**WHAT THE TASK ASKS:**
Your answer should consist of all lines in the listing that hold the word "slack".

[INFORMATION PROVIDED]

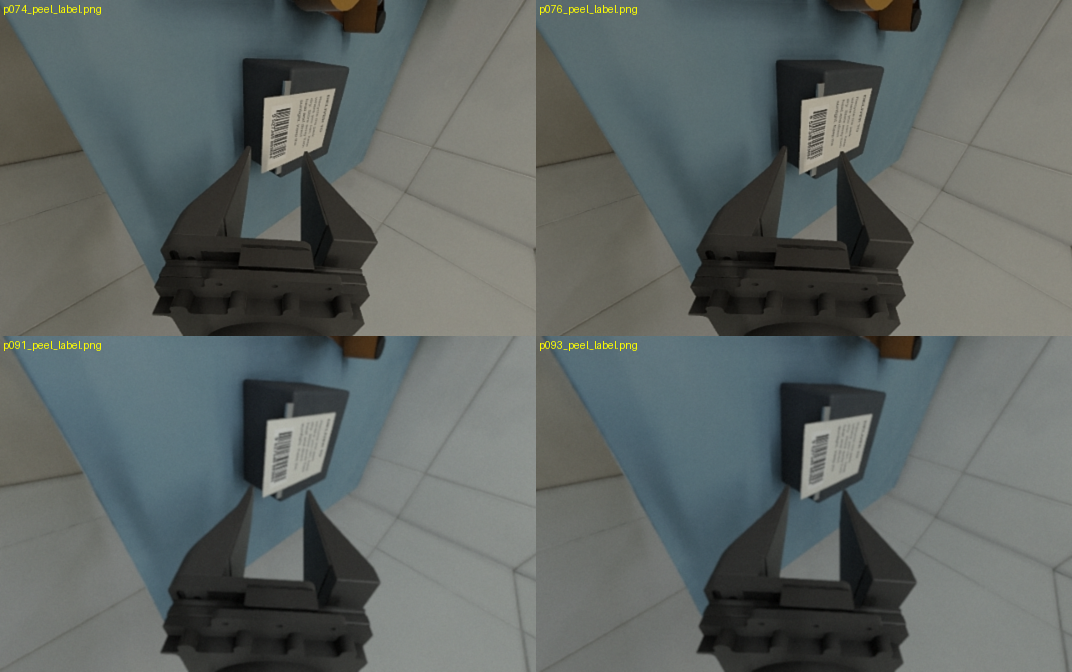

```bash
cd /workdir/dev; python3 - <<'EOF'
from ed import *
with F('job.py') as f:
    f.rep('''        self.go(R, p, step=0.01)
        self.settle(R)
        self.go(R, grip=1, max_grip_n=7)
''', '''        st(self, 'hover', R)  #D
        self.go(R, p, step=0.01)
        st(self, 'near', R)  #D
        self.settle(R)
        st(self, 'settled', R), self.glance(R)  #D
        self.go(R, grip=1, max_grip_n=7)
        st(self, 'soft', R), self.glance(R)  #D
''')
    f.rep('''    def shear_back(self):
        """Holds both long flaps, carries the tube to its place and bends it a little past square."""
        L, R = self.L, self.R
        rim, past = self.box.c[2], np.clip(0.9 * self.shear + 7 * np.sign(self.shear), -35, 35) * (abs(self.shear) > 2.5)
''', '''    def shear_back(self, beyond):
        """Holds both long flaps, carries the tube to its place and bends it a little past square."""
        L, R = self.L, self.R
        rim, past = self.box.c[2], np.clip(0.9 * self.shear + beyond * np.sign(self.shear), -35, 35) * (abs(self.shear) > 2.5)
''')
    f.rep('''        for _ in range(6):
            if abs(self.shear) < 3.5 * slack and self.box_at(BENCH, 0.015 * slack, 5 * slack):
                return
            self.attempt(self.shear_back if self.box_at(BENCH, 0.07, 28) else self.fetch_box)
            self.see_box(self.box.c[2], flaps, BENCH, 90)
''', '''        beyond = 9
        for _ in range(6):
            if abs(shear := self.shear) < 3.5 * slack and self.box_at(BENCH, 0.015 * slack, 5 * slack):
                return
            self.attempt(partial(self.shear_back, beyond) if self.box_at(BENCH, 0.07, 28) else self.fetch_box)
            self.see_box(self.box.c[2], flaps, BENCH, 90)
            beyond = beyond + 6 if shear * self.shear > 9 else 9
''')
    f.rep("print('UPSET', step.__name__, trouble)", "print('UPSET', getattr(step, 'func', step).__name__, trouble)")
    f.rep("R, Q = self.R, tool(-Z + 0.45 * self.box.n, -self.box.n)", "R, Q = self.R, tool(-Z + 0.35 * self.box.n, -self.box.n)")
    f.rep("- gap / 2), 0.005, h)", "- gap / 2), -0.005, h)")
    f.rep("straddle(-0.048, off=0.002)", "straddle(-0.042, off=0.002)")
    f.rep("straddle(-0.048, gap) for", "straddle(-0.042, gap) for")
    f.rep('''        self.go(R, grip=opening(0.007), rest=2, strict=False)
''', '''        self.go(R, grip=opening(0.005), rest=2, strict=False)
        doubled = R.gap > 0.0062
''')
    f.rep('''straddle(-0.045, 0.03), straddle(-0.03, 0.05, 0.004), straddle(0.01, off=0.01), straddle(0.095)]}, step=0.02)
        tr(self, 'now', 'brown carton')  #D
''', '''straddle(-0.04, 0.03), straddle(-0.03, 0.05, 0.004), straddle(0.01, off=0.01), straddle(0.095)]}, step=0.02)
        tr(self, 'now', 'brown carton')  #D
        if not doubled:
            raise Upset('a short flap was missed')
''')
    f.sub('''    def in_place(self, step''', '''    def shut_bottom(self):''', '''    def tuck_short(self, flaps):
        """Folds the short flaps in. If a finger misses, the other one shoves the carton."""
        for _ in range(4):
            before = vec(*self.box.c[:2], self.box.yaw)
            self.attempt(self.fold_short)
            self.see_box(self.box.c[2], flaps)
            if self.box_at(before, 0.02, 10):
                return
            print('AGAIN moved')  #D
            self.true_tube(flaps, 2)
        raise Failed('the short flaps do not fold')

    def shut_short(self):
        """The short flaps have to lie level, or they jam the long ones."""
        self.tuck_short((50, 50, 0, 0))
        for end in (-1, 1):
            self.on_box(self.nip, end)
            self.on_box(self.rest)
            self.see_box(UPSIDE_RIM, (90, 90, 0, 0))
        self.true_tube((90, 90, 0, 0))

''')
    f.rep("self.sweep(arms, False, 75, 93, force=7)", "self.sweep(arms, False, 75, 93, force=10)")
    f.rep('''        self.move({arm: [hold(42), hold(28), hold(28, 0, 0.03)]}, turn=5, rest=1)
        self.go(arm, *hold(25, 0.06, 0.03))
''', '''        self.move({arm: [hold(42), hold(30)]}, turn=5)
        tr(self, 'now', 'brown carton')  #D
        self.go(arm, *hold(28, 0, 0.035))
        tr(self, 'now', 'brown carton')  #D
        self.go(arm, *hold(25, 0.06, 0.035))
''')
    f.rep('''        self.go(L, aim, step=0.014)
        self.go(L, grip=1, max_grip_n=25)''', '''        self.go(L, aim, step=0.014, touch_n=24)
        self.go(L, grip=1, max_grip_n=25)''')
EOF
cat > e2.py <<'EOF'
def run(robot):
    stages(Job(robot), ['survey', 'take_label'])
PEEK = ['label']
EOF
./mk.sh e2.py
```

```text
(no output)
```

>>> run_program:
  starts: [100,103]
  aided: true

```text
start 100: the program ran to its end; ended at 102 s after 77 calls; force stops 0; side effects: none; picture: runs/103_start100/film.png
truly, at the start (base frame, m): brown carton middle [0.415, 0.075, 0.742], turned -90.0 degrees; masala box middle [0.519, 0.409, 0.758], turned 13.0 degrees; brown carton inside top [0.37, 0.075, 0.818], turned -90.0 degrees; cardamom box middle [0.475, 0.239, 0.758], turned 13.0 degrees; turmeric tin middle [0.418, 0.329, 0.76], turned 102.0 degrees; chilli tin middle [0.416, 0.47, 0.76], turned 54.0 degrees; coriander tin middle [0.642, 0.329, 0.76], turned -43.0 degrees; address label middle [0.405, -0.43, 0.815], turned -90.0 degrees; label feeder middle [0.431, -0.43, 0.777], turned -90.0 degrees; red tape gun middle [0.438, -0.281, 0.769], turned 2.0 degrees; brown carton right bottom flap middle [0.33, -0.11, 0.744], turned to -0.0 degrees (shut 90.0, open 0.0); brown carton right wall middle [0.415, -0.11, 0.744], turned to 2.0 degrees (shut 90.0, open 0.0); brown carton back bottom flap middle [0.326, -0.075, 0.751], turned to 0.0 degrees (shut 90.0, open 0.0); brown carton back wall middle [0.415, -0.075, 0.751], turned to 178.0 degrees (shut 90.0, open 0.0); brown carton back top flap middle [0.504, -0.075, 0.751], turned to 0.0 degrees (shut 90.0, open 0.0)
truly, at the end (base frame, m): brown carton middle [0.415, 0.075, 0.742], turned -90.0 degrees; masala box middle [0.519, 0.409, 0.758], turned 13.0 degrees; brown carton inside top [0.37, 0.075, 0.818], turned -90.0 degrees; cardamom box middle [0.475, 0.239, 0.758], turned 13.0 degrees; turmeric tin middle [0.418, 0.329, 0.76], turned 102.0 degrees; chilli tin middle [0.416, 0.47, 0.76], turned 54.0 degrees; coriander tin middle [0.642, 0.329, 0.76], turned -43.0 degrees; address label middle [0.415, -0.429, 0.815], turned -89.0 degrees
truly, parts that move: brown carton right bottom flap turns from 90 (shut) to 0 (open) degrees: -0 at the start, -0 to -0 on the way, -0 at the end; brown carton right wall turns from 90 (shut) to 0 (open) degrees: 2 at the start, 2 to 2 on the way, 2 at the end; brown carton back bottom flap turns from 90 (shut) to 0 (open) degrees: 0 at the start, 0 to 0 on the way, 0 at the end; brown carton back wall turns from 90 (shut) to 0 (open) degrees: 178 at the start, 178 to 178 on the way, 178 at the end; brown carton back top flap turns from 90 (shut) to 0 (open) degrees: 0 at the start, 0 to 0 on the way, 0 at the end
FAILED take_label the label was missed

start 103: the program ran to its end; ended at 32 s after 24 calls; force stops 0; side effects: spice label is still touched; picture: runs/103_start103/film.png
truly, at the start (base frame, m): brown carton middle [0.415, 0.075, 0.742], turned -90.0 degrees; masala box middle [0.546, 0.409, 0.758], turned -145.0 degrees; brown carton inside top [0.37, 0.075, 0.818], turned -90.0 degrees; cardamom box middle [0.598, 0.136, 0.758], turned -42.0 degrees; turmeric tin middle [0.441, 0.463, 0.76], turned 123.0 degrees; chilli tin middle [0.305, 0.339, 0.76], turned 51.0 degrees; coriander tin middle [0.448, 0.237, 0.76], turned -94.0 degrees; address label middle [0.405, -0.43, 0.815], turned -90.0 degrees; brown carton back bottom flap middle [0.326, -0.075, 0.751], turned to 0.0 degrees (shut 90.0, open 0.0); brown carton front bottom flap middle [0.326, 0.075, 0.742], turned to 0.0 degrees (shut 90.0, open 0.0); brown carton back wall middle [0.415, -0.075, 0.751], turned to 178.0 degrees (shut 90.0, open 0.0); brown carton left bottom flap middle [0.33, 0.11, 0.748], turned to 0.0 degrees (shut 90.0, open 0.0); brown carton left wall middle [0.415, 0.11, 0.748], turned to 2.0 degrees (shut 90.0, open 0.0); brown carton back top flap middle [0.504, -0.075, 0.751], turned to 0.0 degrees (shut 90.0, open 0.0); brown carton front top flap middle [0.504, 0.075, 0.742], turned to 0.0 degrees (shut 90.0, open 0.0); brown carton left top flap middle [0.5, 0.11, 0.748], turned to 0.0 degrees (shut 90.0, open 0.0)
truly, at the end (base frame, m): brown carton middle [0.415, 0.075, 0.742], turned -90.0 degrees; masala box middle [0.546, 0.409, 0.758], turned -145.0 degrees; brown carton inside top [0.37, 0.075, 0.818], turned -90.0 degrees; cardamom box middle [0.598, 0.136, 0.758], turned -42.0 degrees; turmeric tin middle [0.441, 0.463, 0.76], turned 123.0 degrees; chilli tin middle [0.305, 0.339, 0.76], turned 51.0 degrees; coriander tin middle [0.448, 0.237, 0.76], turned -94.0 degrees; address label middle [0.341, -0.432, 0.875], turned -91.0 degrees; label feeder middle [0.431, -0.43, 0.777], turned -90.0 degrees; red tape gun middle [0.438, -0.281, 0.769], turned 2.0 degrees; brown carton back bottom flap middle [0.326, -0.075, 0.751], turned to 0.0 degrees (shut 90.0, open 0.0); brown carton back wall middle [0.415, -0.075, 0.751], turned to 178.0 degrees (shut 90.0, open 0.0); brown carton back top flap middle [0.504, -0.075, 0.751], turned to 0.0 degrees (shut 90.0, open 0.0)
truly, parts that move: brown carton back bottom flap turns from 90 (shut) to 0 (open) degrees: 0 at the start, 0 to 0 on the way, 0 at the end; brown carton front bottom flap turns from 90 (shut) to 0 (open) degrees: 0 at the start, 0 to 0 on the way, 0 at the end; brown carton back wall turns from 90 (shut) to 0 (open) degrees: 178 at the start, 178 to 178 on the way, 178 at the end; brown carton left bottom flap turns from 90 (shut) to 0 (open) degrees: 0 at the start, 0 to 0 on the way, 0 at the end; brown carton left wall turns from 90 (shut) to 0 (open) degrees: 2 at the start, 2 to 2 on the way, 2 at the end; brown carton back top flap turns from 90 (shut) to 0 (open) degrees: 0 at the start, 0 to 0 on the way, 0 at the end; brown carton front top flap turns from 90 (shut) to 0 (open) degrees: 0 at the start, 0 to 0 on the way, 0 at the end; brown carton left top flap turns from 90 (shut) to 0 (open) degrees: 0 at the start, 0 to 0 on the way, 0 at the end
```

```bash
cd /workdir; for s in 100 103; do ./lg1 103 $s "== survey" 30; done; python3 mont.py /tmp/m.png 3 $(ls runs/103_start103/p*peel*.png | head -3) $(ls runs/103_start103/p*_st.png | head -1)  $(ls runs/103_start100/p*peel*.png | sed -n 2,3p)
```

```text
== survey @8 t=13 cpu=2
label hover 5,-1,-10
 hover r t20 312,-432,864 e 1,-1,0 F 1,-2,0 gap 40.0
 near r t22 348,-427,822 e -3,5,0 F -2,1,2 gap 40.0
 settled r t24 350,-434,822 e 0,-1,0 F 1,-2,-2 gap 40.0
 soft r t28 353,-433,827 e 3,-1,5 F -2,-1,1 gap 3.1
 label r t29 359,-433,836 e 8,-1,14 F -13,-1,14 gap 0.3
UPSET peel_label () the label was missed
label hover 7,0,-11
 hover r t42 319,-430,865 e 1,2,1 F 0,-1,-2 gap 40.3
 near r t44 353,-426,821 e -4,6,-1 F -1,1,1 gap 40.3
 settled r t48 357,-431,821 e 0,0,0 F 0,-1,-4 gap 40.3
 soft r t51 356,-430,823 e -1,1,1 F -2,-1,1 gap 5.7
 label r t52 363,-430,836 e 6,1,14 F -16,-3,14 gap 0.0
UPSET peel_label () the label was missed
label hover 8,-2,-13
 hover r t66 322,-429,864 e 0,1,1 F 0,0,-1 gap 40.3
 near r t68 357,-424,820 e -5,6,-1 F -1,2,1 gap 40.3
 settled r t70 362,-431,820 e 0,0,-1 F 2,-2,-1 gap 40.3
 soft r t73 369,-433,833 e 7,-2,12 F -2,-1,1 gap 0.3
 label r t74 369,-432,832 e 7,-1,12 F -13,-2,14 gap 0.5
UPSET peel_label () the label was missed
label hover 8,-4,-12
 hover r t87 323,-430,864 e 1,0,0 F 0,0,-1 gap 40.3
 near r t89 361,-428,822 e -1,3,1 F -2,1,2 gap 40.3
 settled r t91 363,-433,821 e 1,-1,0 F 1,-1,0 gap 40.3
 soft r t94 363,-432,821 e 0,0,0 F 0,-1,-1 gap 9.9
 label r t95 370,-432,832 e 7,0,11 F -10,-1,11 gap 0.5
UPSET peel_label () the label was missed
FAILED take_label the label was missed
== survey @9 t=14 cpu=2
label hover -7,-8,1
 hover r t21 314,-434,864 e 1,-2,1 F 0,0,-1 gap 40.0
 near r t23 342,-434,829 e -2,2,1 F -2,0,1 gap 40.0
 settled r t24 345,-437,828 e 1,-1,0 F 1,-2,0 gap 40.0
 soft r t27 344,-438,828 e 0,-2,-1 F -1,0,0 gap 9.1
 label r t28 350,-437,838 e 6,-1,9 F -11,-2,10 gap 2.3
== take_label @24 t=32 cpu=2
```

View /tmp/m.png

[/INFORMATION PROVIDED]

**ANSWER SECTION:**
            if abs(self.shear) < 3.5 * slack and self.box_at(BENCH, 0.015 * slack, 5 * slack):
            if abs(shear := self.shear) < 3.5 * slack and self.box_at(BENCH, 0.015 * slack, 5 * slack):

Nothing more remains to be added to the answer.